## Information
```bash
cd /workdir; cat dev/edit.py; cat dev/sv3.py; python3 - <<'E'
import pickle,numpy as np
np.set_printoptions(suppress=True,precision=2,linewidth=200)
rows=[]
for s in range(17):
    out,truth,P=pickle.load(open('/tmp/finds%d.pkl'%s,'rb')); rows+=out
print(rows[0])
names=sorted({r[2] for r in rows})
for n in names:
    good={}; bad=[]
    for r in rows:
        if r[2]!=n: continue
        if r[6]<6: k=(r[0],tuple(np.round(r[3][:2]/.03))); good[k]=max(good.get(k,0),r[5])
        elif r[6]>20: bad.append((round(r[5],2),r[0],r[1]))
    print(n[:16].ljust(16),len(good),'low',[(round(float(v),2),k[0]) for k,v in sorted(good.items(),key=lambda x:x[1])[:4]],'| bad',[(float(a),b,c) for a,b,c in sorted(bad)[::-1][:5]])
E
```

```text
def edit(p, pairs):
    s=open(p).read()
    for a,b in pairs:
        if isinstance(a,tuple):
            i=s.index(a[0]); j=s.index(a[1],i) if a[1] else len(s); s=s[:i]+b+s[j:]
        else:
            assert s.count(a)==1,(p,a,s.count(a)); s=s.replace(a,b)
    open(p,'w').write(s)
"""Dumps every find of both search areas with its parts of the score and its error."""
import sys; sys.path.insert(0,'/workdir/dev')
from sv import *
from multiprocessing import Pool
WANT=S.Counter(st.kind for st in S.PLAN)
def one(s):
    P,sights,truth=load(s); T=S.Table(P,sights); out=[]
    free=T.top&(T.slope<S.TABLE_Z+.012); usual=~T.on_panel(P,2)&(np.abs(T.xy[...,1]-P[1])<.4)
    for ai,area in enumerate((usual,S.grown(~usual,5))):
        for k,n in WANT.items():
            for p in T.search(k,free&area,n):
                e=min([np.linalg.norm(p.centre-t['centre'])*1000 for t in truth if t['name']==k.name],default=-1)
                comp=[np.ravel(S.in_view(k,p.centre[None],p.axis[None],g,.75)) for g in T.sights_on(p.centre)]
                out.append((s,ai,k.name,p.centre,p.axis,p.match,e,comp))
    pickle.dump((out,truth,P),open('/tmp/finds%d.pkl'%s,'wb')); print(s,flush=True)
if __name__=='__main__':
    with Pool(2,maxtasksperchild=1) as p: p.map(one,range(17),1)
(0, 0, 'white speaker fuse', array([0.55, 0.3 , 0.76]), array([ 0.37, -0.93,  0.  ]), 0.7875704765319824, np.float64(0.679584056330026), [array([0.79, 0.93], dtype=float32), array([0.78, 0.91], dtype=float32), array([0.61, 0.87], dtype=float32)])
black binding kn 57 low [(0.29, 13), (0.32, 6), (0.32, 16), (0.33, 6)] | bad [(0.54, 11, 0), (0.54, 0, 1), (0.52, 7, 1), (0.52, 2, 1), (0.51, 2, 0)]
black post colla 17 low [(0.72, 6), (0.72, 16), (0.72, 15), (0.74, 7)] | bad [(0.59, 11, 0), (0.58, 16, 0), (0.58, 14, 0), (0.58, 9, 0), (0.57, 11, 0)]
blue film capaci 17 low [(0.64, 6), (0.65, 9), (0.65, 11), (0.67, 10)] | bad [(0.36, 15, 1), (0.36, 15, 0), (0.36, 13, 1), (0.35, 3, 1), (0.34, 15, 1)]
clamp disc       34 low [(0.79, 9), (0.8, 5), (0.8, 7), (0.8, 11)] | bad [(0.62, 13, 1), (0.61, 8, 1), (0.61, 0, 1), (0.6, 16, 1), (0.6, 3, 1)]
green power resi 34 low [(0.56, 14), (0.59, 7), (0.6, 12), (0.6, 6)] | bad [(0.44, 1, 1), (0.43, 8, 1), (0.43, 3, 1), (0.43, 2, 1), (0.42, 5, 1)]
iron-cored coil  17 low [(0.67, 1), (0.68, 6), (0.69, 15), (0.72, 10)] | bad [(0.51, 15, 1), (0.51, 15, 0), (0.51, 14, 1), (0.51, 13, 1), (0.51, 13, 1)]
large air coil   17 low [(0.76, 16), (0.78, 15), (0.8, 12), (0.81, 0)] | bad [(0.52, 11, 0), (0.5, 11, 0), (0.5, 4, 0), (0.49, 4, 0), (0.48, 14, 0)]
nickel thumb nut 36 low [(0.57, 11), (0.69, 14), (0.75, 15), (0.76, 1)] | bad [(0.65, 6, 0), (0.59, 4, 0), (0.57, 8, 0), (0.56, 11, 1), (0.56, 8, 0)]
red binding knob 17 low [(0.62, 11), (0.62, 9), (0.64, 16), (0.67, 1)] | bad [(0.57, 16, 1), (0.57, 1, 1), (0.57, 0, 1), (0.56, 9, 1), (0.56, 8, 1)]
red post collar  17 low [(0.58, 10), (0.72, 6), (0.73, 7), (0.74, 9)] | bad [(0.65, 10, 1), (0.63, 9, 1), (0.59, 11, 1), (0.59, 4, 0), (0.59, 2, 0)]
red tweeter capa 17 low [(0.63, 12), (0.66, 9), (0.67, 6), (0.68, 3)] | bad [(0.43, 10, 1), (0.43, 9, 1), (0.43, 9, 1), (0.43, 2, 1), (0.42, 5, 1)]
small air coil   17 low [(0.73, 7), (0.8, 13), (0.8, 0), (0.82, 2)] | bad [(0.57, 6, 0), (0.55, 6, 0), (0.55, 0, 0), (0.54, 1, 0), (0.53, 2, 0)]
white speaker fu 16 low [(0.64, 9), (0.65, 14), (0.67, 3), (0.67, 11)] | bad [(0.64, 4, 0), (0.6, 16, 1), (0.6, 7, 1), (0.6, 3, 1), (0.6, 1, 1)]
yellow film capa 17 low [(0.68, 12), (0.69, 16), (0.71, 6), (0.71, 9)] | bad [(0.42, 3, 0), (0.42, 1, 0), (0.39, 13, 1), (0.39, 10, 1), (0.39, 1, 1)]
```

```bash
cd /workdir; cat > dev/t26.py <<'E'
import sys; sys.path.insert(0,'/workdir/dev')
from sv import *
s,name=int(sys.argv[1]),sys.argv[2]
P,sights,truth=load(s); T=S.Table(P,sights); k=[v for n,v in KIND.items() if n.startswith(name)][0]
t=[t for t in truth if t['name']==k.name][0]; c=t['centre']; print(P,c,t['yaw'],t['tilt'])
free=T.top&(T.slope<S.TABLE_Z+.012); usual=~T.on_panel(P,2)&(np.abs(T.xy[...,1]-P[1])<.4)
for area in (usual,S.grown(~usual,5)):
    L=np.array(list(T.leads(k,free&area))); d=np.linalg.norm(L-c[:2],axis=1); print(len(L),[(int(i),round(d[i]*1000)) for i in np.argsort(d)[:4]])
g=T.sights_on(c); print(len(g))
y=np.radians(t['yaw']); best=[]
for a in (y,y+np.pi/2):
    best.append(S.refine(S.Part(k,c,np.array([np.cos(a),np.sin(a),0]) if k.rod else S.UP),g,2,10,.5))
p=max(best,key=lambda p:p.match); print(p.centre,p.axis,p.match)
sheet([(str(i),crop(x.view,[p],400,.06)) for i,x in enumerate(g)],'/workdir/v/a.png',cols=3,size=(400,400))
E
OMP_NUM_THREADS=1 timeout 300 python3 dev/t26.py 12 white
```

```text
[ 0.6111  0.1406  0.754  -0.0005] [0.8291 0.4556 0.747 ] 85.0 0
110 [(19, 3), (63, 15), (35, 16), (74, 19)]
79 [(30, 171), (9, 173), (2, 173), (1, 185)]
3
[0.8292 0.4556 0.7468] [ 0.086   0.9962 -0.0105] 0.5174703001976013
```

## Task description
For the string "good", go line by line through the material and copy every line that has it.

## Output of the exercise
    good={}; bad=[]
        if r[6]<6: k=(r[0],tuple(np.round(r[3][:2]/.03))); good[k]=max(good.get(k,0),r[5])
    print(n[:16].ljust(16),len(good),'low',[(round(float(v),2),k[0]) for k,v in sorted(good.items(),key=lambda x:x[1])[:4]],'| bad',[(float(a),b,c) for a,b,c in sorted(bad)[::-1][:5]])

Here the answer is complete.